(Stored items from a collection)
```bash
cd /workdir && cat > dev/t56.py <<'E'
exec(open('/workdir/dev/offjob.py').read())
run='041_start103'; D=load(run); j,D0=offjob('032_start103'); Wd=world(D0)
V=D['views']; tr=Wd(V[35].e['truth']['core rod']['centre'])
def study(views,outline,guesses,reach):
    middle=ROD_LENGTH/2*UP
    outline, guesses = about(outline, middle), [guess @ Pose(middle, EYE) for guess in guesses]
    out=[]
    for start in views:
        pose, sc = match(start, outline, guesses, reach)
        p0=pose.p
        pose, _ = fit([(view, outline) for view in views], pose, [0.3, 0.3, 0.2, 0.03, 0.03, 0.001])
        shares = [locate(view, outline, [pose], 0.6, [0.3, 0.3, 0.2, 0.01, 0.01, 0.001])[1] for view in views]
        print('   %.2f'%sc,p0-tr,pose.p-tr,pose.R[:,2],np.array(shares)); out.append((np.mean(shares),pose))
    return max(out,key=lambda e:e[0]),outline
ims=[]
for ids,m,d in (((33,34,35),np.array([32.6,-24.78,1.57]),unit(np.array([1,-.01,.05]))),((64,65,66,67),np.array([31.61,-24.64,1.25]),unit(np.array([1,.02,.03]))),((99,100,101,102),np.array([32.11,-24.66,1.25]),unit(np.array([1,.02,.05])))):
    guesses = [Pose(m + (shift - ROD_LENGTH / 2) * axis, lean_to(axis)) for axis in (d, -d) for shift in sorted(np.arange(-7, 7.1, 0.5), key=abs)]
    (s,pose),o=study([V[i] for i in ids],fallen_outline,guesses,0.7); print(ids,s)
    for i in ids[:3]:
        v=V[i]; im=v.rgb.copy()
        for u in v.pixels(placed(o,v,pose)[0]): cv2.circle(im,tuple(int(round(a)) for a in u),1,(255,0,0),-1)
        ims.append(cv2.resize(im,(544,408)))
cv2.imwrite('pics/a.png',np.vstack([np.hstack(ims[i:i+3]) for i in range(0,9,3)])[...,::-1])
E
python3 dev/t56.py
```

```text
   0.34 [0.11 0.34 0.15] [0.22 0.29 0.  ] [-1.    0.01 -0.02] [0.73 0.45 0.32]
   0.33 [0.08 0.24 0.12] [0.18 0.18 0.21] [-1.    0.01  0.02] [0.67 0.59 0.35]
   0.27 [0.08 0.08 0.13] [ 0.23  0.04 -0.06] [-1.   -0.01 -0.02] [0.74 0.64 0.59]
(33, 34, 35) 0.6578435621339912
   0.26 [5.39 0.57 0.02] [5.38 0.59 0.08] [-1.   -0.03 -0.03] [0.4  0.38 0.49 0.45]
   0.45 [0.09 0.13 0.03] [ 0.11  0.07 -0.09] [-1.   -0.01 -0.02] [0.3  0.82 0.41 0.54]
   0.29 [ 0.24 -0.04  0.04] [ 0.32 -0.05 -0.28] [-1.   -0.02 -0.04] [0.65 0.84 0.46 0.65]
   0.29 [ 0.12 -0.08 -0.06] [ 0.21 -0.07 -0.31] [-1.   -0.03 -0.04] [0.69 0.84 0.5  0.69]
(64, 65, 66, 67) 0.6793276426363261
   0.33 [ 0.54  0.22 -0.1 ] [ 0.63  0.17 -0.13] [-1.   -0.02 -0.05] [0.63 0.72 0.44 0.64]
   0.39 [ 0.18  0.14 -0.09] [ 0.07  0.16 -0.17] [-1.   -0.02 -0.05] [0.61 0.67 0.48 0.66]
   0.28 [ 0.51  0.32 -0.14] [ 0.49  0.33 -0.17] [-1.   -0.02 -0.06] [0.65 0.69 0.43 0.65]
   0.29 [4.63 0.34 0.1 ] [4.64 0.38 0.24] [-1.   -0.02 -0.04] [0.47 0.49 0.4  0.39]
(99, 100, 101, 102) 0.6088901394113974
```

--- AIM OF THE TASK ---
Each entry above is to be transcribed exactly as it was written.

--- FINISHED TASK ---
```bash
cd /workdir && cat > dev/t56.py <<'E'
exec(open('/workdir/dev/offjob.py').read())
run='041_start103'; D=load(run); j,D0=offjob('032_start103'); Wd=world(D0)
V=D['views']; tr=Wd(V[35].e['truth']['core rod']['centre'])
def study(views,outline,guesses,reach):
    middle=ROD_LENGTH/2*UP
    outline, guesses = about(outline, middle), [guess @ Pose(middle, EYE) for guess in guesses]
    out=[]
    for start in views:
        pose, sc = match(start, outline, guesses, reach)
        p0=pose.p
        pose, _ = fit([(view, outline) for view in views], pose, [0.3, 0.3, 0.2, 0.03, 0.03, 0.001])
        shares = [locate(view, outline, [pose], 0.6, [0.3, 0.3, 0.2, 0.01, 0.01, 0.001])[1] for view in views]
        print('   %.2f'%sc,p0-tr,pose.p-tr,pose.R[:,2],np.array(shares)); out.append((np.mean(shares),pose))
    return max(out,key=lambda e:e[0]),outline
ims=[]
for ids,m,d in (((33,34,35),np.array([32.6,-24.78,1.57]),unit(np.array([1,-.01,.05]))),((64,65,66,67),np.array([31.61,-24.64,1.25]),unit(np.array([1,.02,.03]))),((99,100,101,102),np.array([32.11,-24.66,1.25]),unit(np.array([1,.02,.05])))):
    guesses = [Pose(m + (shift - ROD_LENGTH / 2) * axis, lean_to(axis)) for axis in (d, -d) for shift in sorted(np.arange(-7, 7.1, 0.5), key=abs)]
    (s,pose),o=study([V[i] for i in ids],fallen_outline,guesses,0.7); print(ids,s)
    for i in ids[:3]:
        v=V[i]; im=v.rgb.copy()
        for u in v.pixels(placed(o,v,pose)[0]): cv2.circle(im,tuple(int(round(a)) for a in u),1,(255,0,0),-1)
        ims.append(cv2.resize(im,(544,408)))
cv2.imwrite('pics/a.png',np.vstack([np.hstack(ims[i:i+3]) for i in range(0,9,3)])[...,::-1])
E
python3 dev/t56.py
```

```text
   0.34 [0.11 0.34 0.15] [0.22 0.29 0.  ] [-1.    0.01 -0.02] [0.73 0.45 0.32]
   0.33 [0.08 0.24 0.12] [0.18 0.18 0.21] [-1.    0.01  0.02] [0.67 0.59 0.35]
   0.27 [0.08 0.08 0.13] [ 0.23  0.04 -0.06] [-1.   -0.01 -0.02] [0.74 0.64 0.59]
(33, 34, 35) 0.6578435621339912
   0.26 [5.39 0.57 0.02] [5.38 0.59 0.08] [-1.   -0.03 -0.03] [0.4  0.38 0.49 0.45]
   0.45 [0.09 0.13 0.03] [ 0.11  0.07 -0.09] [-1.   -0.01 -0.02] [0.3  0.82 0.41 0.54]
   0.29 [ 0.24 -0.04  0.04] [ 0.32 -0.05 -0.28] [-1.   -0.02 -0.04] [0.65 0.84 0.46 0.65]
   0.29 [ 0.12 -0.08 -0.06] [ 0.21 -0.07 -0.31] [-1.   -0.03 -0.04] [0.69 0.84 0.5  0.69]
(64, 65, 66, 67) 0.6793276426363261
   0.33 [ 0.54  0.22 -0.1 ] [ 0.63  0.17 -0.13] [-1.   -0.02 -0.05] [0.63 0.72 0.44 0.64]
   0.39 [ 0.18  0.14 -0.09] [ 0.07  0.16 -0.17] [-1.   -0.02 -0.05] [0.61 0.67 0.48 0.66]
   0.28 [ 0.51  0.32 -0.14] [ 0.49  0.33 -0.17] [-1.   -0.02 -0.06] [0.65 0.69 0.43 0.65]
   0.29 [4.63 0.34 0.1 ] [4.64 0.38 0.24] [-1.   -0.02 -0.04] [0.47 0.49 0.4  0.39]
(99, 100, 101, 102) 0.6088901394113974
```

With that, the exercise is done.